Return of the Klobürste

16.02.2016

2017 soll der G-20-Gipfel in Hamburg stattfinden. Umgehend wurden Proteste dagegen angekündigt

In der Hansestadt wird nicht gekleckert, sondern geklotzt. Jedenfalls wenn es um die geht, die eh schon genug haben: Am vergangenen Freitag fand im Großen Festsaal des ehrwürdigen Rathauses das alljährliche Matthiae-Mahl statt, eine Fressgelage für die Reichen und die Schönen, das seit 650 Jahren zelebriert wird. Traditionell werden dabei ein deutscher und ein ausländischer Ehrengast empfangen. In diesem Jahr waren es Bundeskanzlerin Angela Merkel (CDU) und der britische Premierminister David Cameron. Die bedankten sich für die Einladung mit dem Versprechen, den G-20-Gipfel 2017 in der Hansestadt auszurichten.

Während das Herz des Ersten Bürgermeisters Olaf Scholz (SPD) vor Freude hüpfte – schließlich muss er die Olympia-Schlappe ja irgendwie kompensieren –, tauchte umgehend in sozialen Netzwerken die Klobürste wieder auf – das erprobte Mittel zur Gefahrengebietsabwehr (Gefahrengebiet weggebürstet): Durch fantasievolle Proteste war es im Januar 2014 gelungen, das später von zuständigen Gerichten für rechtswidrig erklärte Gefahrengebiet im Stadtteil Schanzenviertel bundesweit zur Lachnummer zu machen. Als subversives Element hatte es die Klobürste bis in die Tagesschau geschafft, die Hamburger Polizei bis auf die Knochen blamiert und wurde so zum Symbol des Widerstands.

Klobürste auf einer Mauer in Hamburg-Altona. Bild: Doris Antony/CC-BY-3.0

Während in Hamburg Geflüchtete in Zelten, Holzbaracken, maroden Hallen und Containeranlagen untergebracht sind, sie mangelhaft ernährt werden, ihre medizinische Versorgung so katastrophal ist, dass in dem Fall eines kürzlich verstorbenen Babys die Staatsanwaltschaft gegen die zuständigen Behörden wegen Fahrlässigkeit ermittelt, der Senat es nicht für leistbar hält, die für den Winter bereitgestellten Notunterkünfte für Obdachlose auch tagsüber offen zu halten, und auch an vielen anderen Ecken und Enden angeblich das Geld fehlt, trafen sich rund 400 Gäste - alles was Rang und Namen hat –, um an einer 132 Meter langen Festtafel, dekoriert mit 48 Silber-Aufsätzen und 42 Silberleuchtern, fürstlich zu schlemmen.

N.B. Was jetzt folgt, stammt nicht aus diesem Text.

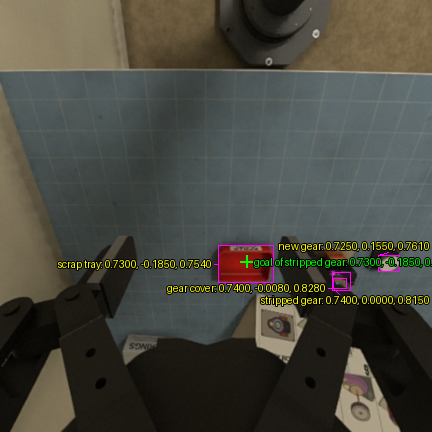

Allein das Putzen des silbernen Tafelbestecks nahm mehr als eine Woche in Anspruch. Im Einsatz waren 10 Ratsdiener, 12 Sicherheitskräfte, 10 Reinigungskräfte, 16 Köchinnen und Köche, 118 Kellner sowie 5 Polizeischuüler in alten Gala-Uniformen als "lebendiger Schmuck". Geladen waren auch die Fraktionen in der Hamburgischen Bürgerschaft. Lediglich Die Linke verzichtete auf dieses Privileg – mit Hinweis darauf, wofür das Geld sinnvoller hätte ausgegeben werden können.

Beim G-20-Gipfel, der für Juli 2017 geplant ist, werden mindestens 6.000 Gäste sowie die Regierungschefinnen und -chefs von 19 Industrie- und Schwellenländern, darunter die USA und Russland, sowie die EU erwartet. Plus dem Chef der Zentralbank und weitere für wichtig erachtete Persönlichkeiten. Auf dem Gipfel wird über drängende ökonomische Probleme gesprochen – aktuell auch über das Flüchtlingsproblem. Der letzte G-20-Gipfel fand im November 2015 im türkischen Antalya statt, der nächste ist für September in China geplant. Traditionell sind diese Veranstaltungen von Protesten begleitet.

Für Scholz wäre der Gipfel probates Mittel, um den Schock über das Ergebnis des Volksentscheids zur Bewerbung als Austragungsort für Olympia 2024 zu kompensieren: überraschend hatte die Mehrheit der Teilnehmenden dagegen gestimmt. So soll dann wenigstens das für Olympia erarbeitete Sicherheitskonzept zum Tragen kommen. Laut Hamburger Abendblatt sollen 9.000 Polizeibeamte zum Einsatz kommen. Für die Kosten werden "mehrere hundert Millionen Euro" veranschlagt. Demnach sind Empfänge an "repräsentativen Orten" wie der Elbphilharmonie geplant. Das wirft die Frage auf, seit wann Baustellen als "repräsentative Orte" gelten?